Nationally, 18.6 percent of the total clearances for 2001 involved only persons under the age of 18. The Crime Index offense with the highest percentage of juvenile clearances was larceny-theft (21.9 percent). The offense with the lowest percentage of juvenile clearances (5.0 percent) was murder and nonnegligent manslaughter. Arson is typically an offense with a large involvement of juvenile offenders; of arson offenses cleared, 45.5 percent involved only juvenile offenders. (See Table 28.)
Total Arrests The estimated total of Crime Index offense arrests for 2001 was 2,245,597, approximately 16.4 percent of the U.S. total estimated arrests. Of that total, approximately 27.9 percent were arrests made for violent crimes and 72.1 percent were arrests for property crimes. Larceny-theft arrests accounted for 71.7 percent of all property crime arrests.
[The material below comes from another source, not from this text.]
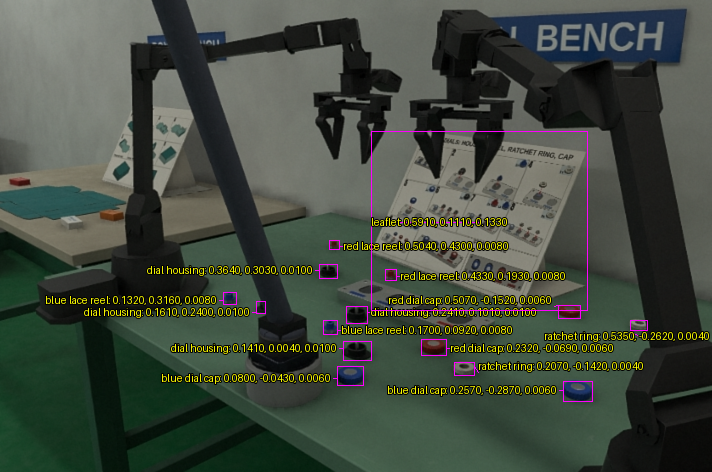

Aggravated assaults made up the greatest portion, 76.2 percent, of violent crime arrests. (See Table 29.) Arrest Trends The total Crime Index arrests for all ages for 2001 declined slightly-0.7 percent-from 2000 levels. In viewing the data by age, the total number of adults arrested increased 1.0 percent from the 2000 figure, and the total number of juvenile arrests declined 5.0 percent when compared to the previous year's number.
Arrests for arson offenses increased more than arrests for any other Index crime category...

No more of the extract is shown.